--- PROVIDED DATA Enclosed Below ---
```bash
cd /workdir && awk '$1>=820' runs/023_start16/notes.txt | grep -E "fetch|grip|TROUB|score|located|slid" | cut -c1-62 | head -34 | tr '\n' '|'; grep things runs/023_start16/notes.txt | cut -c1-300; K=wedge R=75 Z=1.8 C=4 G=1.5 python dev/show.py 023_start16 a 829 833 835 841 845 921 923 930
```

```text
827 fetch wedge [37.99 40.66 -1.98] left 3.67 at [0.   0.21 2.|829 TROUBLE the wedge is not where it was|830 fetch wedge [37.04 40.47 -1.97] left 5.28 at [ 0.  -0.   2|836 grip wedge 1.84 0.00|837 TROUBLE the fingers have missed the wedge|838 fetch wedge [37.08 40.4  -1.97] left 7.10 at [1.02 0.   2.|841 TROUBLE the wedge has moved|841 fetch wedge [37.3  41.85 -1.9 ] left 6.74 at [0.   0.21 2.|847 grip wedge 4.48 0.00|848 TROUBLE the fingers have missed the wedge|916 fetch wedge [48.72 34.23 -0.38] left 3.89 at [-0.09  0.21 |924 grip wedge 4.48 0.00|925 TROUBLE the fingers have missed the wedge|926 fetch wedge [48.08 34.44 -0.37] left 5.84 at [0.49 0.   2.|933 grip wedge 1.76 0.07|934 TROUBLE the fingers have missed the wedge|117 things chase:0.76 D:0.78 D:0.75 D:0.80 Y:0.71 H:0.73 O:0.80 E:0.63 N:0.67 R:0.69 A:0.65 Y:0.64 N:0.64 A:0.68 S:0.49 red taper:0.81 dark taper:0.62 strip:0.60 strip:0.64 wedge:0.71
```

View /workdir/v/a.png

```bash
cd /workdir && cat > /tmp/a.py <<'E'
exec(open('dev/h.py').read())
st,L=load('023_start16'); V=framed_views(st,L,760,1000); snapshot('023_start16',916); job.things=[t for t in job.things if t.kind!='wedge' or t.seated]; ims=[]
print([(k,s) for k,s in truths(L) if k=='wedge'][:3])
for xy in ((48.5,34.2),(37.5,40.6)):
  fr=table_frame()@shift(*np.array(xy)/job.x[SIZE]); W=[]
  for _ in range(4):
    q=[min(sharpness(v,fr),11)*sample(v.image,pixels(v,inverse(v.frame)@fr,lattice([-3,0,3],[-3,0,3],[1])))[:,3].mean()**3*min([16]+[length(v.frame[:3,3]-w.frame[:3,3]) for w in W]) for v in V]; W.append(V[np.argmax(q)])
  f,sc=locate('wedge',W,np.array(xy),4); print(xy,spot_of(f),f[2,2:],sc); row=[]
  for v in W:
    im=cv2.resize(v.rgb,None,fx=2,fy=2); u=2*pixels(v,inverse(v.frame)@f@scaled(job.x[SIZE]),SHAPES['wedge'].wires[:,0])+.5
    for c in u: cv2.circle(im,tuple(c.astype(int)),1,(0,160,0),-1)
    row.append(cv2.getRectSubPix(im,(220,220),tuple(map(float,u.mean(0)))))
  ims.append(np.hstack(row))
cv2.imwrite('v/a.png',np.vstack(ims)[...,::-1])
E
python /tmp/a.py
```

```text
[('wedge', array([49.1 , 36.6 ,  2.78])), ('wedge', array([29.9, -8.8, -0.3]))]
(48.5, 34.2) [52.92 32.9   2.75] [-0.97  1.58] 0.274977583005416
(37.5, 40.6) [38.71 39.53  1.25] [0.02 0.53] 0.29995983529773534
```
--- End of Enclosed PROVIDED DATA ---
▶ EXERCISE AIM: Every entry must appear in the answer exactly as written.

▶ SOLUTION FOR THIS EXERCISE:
```bash
cd /workdir && awk '$1>=820' runs/023_start16/notes.txt | grep -E "fetch|grip|TROUB|score|located|slid" | cut -c1-62 | head -34 | tr '\n' '|'; grep things runs/023_start16/notes.txt | cut -c1-300; K=wedge R=75 Z=1.8 C=4 G=1.5 python dev/show.py 023_start16 a 829 833 835 841 845 921 923 930
```

```text
827 fetch wedge [37.99 40.66 -1.98] left 3.67 at [0.   0.21 2.|829 TROUBLE the wedge is not where it was|830 fetch wedge [37.04 40.47 -1.97] left 5.28 at [ 0.  -0.   2|836 grip wedge 1.84 0.00|837 TROUBLE the fingers have missed the wedge|838 fetch wedge [37.08 40.4  -1.97] left 7.10 at [1.02 0.   2.|841 TROUBLE the wedge has moved|841 fetch wedge [37.3  41.85 -1.9 ] left 6.74 at [0.   0.21 2.|847 grip wedge 4.48 0.00|848 TROUBLE the fingers have missed the wedge|916 fetch wedge [48.72 34.23 -0.38] left 3.89 at [-0.09  0.21 |924 grip wedge 4.48 0.00|925 TROUBLE the fingers have missed the wedge|926 fetch wedge [48.08 34.44 -0.37] left 5.84 at [0.49 0.   2.|933 grip wedge 1.76 0.07|934 TROUBLE the fingers have missed the wedge|117 things chase:0.76 D:0.78 D:0.75 D:0.80 Y:0.71 H:0.73 O:0.80 E:0.63 N:0.67 R:0.69 A:0.65 Y:0.64 N:0.64 A:0.68 S:0.49 red taper:0.81 dark taper:0.62 strip:0.60 strip:0.64 wedge:0.71
```

View /workdir/v/a.png

```bash
cd /workdir && cat > /tmp/a.py <<'E'
exec(open('dev/h.py').read())
st,L=load('023_start16'); V=framed_views(st,L,760,1000); snapshot('023_start16',916); job.things=[t for t in job.things if t.kind!='wedge' or t.seated]; ims=[]
print([(k,s) for k,s in truths(L) if k=='wedge'][:3])
for xy in ((48.5,34.2),(37.5,40.6)):
  fr=table_frame()@shift(*np.array(xy)/job.x[SIZE]); W=[]
  for _ in range(4):
    q=[min(sharpness(v,fr),11)*sample(v.image,pixels(v,inverse(v.frame)@fr,lattice([-3,0,3],[-3,0,3],[1])))[:,3].mean()**3*min([16]+[length(v.frame[:3,3]-w.frame[:3,3]) for w in W]) for v in V]; W.append(V[np.argmax(q)])
  f,sc=locate('wedge',W,np.array(xy),4); print(xy,spot_of(f),f[2,2:],sc); row=[]
  for v in W:
    im=cv2.resize(v.rgb,None,fx=2,fy=2); u=2*pixels(v,inverse(v.frame)@f@scaled(job.x[SIZE]),SHAPES['wedge'].wires[:,0])+.5
    for c in u: cv2.circle(im,tuple(c.astype(int)),1,(0,160,0),-1)
    row.append(cv2.getRectSubPix(im,(220,220),tuple(map(float,u.mean(0)))))
  ims.append(np.hstack(row))
cv2.imwrite('v/a.png',np.vstack(ims)[...,::-1])
E
python /tmp/a.py
```

```text
[('wedge', array([49.1 , 36.6 ,  2.78])), ('wedge', array([29.9, -8.8, -0.3]))]
(48.5, 34.2) [52.92 32.9   2.75] [-0.97  1.58] 0.274977583005416
(37.5, 40.6) [38.71 39.53  1.25] [0.02 0.53] 0.29995983529773534
```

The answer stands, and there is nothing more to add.